A couple of weeks ago, I gave my first ever talk at a security conference and had a great time at the Las Vegas B-sides conference (BsidesLV). I had a great time there, met some great people there. This note gives an overview of how it went, and gives a little information on how I give fun talks.
My talk was the first talk of the first day (11 AM) in the BreakingGround track. That track featured all the newest technology of the conference, and was a way cool bunch of talks. Of course, I hadn’t really thought about the fact that in Las Vegas that 11 AM was really early in the morning. As someone who missed it said to me “Man, the sun was still up”. I’m pretty sure the sun was up for all the talks ;-).
In spite of what was an early slot by Las Vegas standards, I had 80-100 people attending my talk. I got a number of good questions from the audience, and from the people I talked to afterwards lots of them really loved the talk. All in all it was a great first outing at a security conference. I also heard a number of other great talks including Cheryl Biswas‘ fun talk on how to rob a bank. Like I do at many conferences, I spent a lot of time in the hallway track – meeting and learning about lots of great people at the conference.
How I give fun talks
Most of my talks are about software that I’ve been involved in one way or another. When I build software, I intend for it to do things that seem impossible. If everyone can do this, why bother building boring software that does what everyone can do? I start off my talks with all the statements about what it does, making bold but true claims, I often get a skeptical reaction. This is exactly what I’m looking for. Depending on the audience, I’ll even ask them if I’m full of it. Typically I get a third of the audience or so to raise their hands. When that happens, I know that we’re doing something interesting, and that they’re paying attention. I then tell them “Good, now I can tell you’re paying attention!”.
This works from several perspectives. By making strong claims at the beginning, and warning the audience that they should expect to be skeptical, then it adds to the drama, and draws the audience into the talk, while reassuring them that you know you’re making bold claims.
At the BsidesLV conference, like a lot of recent conferences, I also tossed out stress-ball tomatoes and eggs to the audience – since most places wouldn’t let them bring in rotten tomatoes and eggs to pelt speakers with ;-). Then I instruct the audience that they should use them if the think I haven’t justified my claims (i.e., that I’m “full of it”).

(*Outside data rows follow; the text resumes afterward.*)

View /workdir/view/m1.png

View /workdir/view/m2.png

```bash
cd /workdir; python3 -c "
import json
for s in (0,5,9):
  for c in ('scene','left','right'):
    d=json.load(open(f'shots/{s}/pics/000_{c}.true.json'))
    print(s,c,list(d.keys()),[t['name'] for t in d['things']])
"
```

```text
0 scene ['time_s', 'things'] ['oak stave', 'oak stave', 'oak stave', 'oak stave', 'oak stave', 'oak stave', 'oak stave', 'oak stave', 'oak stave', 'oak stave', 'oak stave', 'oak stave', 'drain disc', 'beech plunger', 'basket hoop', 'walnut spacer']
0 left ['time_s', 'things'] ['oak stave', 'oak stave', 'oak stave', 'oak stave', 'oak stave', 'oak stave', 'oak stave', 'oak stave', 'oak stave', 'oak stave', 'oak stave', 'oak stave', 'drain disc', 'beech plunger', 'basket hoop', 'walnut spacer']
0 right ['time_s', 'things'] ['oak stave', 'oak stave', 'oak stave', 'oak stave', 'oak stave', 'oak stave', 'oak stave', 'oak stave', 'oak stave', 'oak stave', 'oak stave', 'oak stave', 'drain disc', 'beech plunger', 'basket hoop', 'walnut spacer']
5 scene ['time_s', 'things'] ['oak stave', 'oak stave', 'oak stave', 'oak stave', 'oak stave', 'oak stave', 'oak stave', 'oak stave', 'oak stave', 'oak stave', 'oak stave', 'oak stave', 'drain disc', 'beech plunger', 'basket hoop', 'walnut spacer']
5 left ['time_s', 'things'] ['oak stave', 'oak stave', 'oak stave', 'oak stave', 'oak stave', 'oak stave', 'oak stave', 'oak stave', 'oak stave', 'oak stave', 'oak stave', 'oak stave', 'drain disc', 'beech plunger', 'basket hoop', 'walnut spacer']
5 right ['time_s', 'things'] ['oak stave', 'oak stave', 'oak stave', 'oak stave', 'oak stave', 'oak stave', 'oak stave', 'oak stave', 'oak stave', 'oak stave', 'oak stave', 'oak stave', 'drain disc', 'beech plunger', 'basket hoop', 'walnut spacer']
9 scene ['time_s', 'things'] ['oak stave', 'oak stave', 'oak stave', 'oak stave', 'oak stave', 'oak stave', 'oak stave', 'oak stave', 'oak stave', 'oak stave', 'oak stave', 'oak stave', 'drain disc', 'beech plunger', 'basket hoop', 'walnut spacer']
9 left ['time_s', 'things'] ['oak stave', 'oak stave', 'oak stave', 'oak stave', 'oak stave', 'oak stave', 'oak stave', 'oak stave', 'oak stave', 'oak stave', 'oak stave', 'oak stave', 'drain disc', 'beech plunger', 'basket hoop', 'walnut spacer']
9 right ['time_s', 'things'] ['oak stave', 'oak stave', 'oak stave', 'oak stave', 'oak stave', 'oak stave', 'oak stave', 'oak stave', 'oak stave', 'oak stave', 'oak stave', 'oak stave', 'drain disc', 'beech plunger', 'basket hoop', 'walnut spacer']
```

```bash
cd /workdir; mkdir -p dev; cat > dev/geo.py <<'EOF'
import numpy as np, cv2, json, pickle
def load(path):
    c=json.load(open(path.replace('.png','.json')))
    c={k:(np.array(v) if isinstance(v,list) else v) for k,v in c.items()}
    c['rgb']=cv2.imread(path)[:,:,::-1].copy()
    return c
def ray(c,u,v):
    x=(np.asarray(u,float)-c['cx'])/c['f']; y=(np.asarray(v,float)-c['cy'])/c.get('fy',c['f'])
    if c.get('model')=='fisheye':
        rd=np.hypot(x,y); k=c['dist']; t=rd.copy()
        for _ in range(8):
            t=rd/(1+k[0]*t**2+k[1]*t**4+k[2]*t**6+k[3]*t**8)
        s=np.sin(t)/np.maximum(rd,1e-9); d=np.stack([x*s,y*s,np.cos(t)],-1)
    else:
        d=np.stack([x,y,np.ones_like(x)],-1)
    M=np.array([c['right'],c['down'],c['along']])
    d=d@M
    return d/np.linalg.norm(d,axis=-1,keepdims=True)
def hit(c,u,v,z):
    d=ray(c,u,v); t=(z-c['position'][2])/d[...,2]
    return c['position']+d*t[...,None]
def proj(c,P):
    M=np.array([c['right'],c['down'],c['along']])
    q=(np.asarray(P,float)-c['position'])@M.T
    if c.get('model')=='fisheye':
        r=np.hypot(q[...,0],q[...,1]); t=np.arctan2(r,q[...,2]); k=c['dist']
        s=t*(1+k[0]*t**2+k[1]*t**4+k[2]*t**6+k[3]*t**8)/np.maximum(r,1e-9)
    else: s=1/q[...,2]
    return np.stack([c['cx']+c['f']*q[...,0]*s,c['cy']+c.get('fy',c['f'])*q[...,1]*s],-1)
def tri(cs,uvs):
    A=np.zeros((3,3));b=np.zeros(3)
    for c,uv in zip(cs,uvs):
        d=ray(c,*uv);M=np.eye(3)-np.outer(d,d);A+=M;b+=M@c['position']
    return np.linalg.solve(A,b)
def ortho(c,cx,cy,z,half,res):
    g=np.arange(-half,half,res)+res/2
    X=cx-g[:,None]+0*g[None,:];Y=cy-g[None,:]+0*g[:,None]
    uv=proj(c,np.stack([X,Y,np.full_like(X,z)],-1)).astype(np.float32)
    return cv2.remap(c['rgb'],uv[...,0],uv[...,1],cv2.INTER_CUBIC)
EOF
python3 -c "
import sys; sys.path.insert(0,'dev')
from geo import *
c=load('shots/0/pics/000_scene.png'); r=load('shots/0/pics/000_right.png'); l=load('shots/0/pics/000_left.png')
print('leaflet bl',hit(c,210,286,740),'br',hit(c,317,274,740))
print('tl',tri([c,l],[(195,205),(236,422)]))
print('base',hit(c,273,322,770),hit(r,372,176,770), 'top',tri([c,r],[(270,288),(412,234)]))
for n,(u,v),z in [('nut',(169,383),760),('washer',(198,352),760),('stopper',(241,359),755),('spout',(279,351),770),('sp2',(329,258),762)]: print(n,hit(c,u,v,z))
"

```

It’s great fun, and definitely wakes up the audience. On one conference a year or so ago, I got hit by an egg from the audience. It wasn’t because I hadn’t justified my claims – it was rather the perfect reaction to having hammed it up with a bit of fun faux-arrogance. The audience and I all got some uproarious laughter out of it. It was perfect – and fun.
It’s been my experience that when I have fun giving my talk, the audience has fun and learns more too. So if you want to give successful talks, my advice to you is make it fun for everyone. Then a great time will be had by all.